La dimension patriarcale vient s’incarner à travers l’imaginaire de la puissance masculiniste et viriliste. D’abord les salles de sport sont majoritairement fréquentés par des hommes qui occupent l’espace en exhibant leur corps, voire en l’imposant à autrui. Ils occupent l’espace comme ils occupent l’espace social et professionnel, ils sont majoritaires et imposent leur présence. La salle de sport est donc un espace très masculin dans lequel les hommes ont le pouvoir. Ils ont en effet le pouvoir d’occuper l’espace, de sélectionner les machines les plus prisées et de véhiculer un certain imaginaire de l’homme puissant et viril.

Dans cette configuration, quelle place pour les femmes ? Et bien, il s’agit déjà pour elles d’oser fréquenter un milieu occupé par les hommes avec l’idée d’accepter d’être relativement minoritaire dans cet espace. Espace dans lequel elles seront cantonnées à des tâches subalternes (comme souvent en entreprise) et n’auront pas accès à un certain type de matériel. Dans l’imaginaire collectif et dans la société patriarcale, les femmes, dans le champ sportif, sont plutôt destinées à la course à pied et à la gymnastique. Elles intègrent donc l’idée que les machines relatives à la musculation du corps ne sont pas tant pour elles, et que l’espace que l’on veut bien leur accorder est celui où elles travaillent sur l’affinage du corps (course à pieds, abdominaux, gym). Ce point vient confirmer que dans la société patriarcale, les hommes ont le pouvoir sur le corps des femmes, sur la manière dont elles devraient l’entretenir. Aux hommes la puissance et les muscles à travers les machines les plus imposantes, aux femmes la maigreur et l’absence de défauts corporels à travers le tapis de course ou le tapis de sol.

La symbolique voudrait même que les femmes fassent des activités parfois couchées à même le sol, quand les hommes peuvent s’élever à travers des activités où ils exhibent leur puissance.

Ajoutons à cela la difficulté pour les femmes de se sentir en sécurité dans ce type d’espaces.
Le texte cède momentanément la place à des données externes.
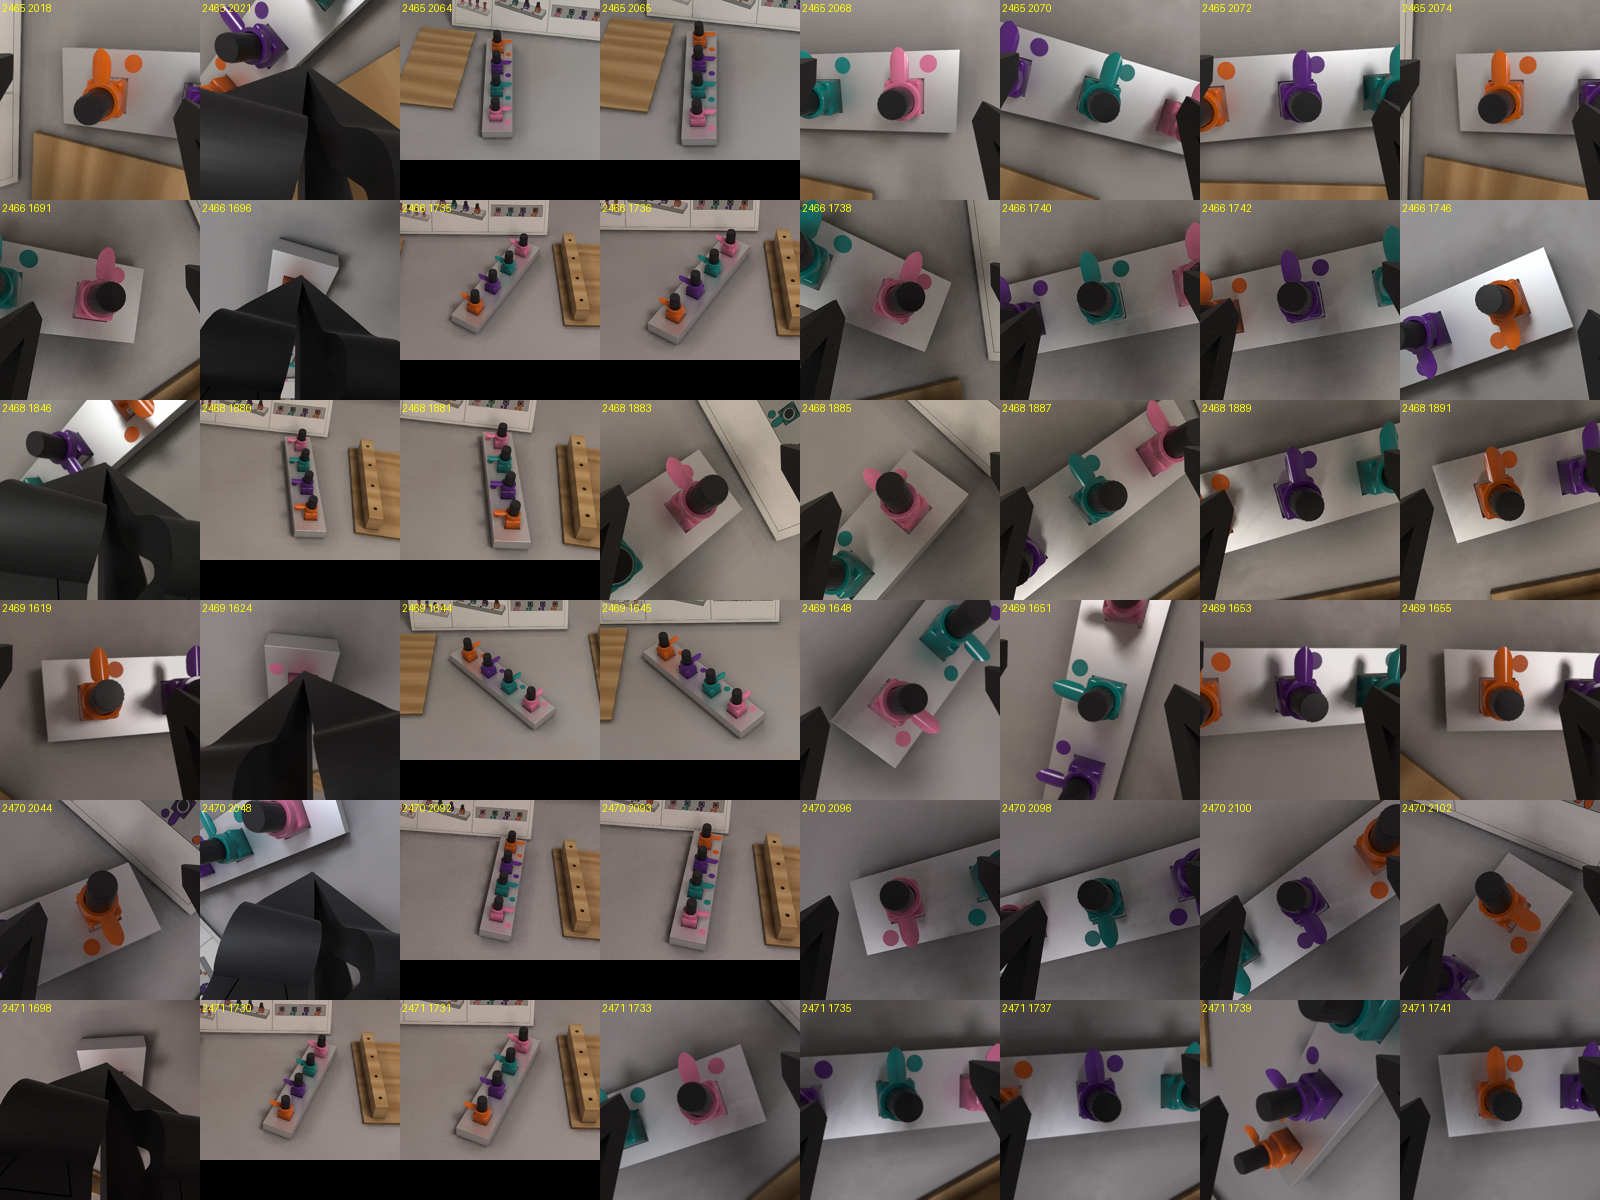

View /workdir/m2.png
En effet, étant minoritaires et entourées d’hommes, le regard de ces derniers est souvent posé lourdement sur elles. Déambuler dans un espace social dominé par les hommes peut relever du parcours de la combattante, tant le poids des regards se fait sentir et tant il faut de persévérance pour évoluer dans un milieu où règne le masculinisme transpirant.

Nous pouvons donc conclure que la salle de sports est un espace qui reproduit et exacerbe le schéma patriarcal que nous retrouvons dans différents espaces sociaux. La salle de sport est conçue pour les hommes, elle valorise, exhibe et fantasme la puissance masculiniste et viriliste. Elle tend à précariser et à reléguer les femmes au second plan, dans un espace restreint, et à qui l’on concède la possibilité de pratiquer quelques exercices très à la marge car ils correspondent, in fine, au fantasme masculin : un corps fin, jeune et avec quelques formes.